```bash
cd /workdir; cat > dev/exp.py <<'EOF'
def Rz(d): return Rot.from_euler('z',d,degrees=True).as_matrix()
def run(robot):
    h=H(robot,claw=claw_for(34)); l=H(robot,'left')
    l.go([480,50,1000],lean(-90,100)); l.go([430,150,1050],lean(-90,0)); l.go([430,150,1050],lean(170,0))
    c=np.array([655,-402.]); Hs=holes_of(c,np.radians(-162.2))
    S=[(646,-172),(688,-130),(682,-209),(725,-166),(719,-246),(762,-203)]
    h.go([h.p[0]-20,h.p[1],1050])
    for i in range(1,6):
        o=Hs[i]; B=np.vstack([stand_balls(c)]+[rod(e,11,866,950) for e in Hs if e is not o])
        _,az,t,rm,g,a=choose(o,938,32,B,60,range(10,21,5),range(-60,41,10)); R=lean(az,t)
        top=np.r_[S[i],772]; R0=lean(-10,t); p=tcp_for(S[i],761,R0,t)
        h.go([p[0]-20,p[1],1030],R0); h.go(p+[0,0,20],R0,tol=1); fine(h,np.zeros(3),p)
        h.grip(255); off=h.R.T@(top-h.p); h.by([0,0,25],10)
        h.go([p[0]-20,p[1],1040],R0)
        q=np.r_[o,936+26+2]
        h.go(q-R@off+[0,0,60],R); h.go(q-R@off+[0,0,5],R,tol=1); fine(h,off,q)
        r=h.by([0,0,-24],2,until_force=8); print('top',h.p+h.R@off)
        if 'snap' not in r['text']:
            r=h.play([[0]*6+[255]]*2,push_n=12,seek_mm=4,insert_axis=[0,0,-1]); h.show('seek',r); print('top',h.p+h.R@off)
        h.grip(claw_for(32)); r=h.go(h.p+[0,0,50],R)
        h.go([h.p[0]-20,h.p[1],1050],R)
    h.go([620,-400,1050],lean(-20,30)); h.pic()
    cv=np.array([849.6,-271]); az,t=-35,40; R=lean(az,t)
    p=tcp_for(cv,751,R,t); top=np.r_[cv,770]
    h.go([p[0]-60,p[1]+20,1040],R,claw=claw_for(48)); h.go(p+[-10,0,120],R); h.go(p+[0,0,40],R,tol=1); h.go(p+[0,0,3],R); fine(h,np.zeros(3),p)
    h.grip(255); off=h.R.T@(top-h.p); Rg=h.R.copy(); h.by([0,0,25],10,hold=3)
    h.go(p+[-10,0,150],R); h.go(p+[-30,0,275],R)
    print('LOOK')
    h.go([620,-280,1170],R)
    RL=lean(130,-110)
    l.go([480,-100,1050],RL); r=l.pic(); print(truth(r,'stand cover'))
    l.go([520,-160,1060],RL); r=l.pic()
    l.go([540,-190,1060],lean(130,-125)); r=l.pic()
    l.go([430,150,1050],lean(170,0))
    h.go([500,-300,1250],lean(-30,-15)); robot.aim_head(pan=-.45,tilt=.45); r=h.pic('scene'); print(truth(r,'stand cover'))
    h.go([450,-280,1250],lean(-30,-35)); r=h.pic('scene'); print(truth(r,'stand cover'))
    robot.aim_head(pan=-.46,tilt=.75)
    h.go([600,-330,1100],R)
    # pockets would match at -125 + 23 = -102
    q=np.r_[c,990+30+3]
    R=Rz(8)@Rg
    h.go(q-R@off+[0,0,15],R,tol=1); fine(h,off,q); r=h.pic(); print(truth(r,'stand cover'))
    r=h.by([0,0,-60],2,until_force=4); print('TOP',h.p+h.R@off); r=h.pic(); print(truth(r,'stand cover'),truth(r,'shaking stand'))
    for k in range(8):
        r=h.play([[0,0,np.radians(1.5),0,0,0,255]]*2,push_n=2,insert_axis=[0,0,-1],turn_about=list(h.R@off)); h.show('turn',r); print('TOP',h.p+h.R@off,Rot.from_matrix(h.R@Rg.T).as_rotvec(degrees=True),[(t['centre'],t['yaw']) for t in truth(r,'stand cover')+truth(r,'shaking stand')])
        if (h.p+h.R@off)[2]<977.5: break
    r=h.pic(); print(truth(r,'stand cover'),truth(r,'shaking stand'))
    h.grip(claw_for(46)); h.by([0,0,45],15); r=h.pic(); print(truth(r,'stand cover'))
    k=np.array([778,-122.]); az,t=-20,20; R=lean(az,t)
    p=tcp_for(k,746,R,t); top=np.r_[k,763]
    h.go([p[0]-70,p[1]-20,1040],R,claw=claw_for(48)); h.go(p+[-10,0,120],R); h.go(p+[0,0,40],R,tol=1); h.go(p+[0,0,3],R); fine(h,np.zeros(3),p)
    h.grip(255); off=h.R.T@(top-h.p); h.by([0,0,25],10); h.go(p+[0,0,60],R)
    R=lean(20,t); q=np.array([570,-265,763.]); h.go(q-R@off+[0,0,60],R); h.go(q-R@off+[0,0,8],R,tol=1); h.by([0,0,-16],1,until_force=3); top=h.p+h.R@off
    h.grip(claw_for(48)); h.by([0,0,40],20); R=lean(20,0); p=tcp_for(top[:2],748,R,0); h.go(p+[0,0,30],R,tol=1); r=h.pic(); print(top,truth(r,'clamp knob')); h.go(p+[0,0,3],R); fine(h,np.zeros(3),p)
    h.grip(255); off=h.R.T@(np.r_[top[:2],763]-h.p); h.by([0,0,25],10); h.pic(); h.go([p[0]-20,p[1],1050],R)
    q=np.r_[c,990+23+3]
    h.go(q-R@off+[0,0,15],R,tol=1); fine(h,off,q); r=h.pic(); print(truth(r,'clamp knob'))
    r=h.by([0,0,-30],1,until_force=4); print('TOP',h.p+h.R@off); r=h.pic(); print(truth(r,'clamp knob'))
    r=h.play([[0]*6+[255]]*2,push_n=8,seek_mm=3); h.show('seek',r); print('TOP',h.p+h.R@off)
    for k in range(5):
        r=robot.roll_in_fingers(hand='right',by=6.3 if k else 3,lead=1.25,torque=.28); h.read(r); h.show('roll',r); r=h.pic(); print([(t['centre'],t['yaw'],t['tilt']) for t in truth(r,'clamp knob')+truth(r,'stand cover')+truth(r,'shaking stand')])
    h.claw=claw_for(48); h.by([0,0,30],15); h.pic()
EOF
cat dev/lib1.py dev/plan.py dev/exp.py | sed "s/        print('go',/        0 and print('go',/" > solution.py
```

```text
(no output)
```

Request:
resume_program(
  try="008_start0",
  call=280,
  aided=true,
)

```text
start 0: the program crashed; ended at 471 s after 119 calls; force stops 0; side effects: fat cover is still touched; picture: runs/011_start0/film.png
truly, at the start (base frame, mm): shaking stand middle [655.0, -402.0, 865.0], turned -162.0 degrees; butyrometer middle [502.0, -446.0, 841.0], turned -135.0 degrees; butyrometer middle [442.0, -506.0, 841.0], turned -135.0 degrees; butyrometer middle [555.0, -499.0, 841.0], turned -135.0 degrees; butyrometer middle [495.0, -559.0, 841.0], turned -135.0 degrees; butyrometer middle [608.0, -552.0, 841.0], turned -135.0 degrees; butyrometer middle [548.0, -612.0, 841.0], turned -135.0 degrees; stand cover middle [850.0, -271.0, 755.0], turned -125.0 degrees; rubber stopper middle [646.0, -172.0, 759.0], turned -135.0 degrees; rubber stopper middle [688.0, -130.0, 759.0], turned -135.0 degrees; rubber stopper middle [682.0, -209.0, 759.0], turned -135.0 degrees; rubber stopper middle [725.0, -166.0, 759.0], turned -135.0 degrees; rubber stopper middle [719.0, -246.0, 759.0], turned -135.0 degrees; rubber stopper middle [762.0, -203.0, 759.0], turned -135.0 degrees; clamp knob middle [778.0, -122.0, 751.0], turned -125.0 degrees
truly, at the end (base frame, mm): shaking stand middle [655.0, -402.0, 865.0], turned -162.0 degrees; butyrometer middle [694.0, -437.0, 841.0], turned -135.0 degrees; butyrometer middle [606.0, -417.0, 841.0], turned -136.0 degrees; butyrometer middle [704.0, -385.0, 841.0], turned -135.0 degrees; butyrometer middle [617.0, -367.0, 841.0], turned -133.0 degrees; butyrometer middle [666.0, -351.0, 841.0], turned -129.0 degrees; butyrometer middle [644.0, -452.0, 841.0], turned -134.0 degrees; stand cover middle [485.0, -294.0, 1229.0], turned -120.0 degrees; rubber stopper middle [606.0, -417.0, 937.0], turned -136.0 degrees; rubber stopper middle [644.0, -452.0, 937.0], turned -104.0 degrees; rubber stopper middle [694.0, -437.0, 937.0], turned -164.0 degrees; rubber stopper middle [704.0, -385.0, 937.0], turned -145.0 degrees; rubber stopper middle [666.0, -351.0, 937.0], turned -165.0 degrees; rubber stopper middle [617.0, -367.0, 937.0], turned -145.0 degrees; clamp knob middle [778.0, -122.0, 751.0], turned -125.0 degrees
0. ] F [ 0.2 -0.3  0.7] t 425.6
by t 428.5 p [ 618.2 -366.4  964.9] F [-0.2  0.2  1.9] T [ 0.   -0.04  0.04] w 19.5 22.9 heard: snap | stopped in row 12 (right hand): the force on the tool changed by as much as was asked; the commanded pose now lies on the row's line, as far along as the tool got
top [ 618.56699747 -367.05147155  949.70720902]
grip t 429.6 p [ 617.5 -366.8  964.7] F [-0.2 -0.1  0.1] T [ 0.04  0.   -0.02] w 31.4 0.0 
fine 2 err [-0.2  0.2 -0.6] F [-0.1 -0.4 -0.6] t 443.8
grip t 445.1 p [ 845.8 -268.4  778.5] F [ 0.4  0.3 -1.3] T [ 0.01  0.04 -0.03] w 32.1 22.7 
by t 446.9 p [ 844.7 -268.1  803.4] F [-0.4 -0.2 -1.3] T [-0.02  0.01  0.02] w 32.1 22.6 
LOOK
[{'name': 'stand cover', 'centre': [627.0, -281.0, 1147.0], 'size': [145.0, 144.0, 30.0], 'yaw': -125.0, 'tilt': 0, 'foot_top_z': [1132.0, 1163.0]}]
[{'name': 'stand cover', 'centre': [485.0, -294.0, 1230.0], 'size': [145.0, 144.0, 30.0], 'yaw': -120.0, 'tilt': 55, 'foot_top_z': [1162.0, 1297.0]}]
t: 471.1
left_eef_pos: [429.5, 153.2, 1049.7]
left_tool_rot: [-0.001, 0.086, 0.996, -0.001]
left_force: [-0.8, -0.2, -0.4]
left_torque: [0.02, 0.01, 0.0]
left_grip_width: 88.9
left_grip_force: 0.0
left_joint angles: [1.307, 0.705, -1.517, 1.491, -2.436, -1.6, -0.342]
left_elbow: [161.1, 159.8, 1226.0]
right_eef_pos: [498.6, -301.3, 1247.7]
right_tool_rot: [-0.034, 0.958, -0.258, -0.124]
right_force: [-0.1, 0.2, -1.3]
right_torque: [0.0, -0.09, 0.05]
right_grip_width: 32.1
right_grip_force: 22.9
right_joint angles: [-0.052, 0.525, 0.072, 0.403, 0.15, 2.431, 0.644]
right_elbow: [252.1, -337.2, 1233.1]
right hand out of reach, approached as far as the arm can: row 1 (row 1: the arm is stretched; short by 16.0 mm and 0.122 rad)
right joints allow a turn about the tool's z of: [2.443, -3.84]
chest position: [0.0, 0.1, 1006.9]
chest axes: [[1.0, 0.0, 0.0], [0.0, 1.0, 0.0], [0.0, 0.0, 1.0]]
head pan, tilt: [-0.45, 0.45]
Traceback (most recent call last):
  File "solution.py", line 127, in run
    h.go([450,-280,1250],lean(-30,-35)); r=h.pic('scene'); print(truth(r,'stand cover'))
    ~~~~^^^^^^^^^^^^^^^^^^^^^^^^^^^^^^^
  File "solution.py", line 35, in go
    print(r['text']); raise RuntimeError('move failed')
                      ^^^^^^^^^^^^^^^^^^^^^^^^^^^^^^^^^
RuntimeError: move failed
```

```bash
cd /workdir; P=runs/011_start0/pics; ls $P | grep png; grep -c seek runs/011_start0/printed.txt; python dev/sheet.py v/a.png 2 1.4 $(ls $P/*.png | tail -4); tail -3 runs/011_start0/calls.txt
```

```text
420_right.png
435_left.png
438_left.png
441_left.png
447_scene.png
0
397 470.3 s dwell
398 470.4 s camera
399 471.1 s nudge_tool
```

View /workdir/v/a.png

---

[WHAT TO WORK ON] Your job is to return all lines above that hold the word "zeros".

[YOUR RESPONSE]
        h.go([p[0]-20,p[1],1030],R0); h.go(p+[0,0,20],R0,tol=1); fine(h,np.zeros(3),p)
    h.go([p[0]-60,p[1]+20,1040],R,claw=claw_for(48)); h.go(p+[-10,0,120],R); h.go(p+[0,0,40],R,tol=1); h.go(p+[0,0,3],R); fine(h,np.zeros(3),p)
    h.go([p[0]-70,p[1]-20,1040],R,claw=claw_for(48)); h.go(p+[-10,0,120],R); h.go(p+[0,0,40],R,tol=1); h.go(p+[0,0,3],R); fine(h,np.zeros(3),p)
    h.grip(claw_for(48)); h.by([0,0,40],20); R=lean(20,0); p=tcp_for(top[:2],748,R,0); h.go(p+[0,0,30],R,tol=1); r=h.pic(); print(top,truth(r,'clamp knob')); h.go(p+[0,0,3],R); fine(h,np.zeros(3),p)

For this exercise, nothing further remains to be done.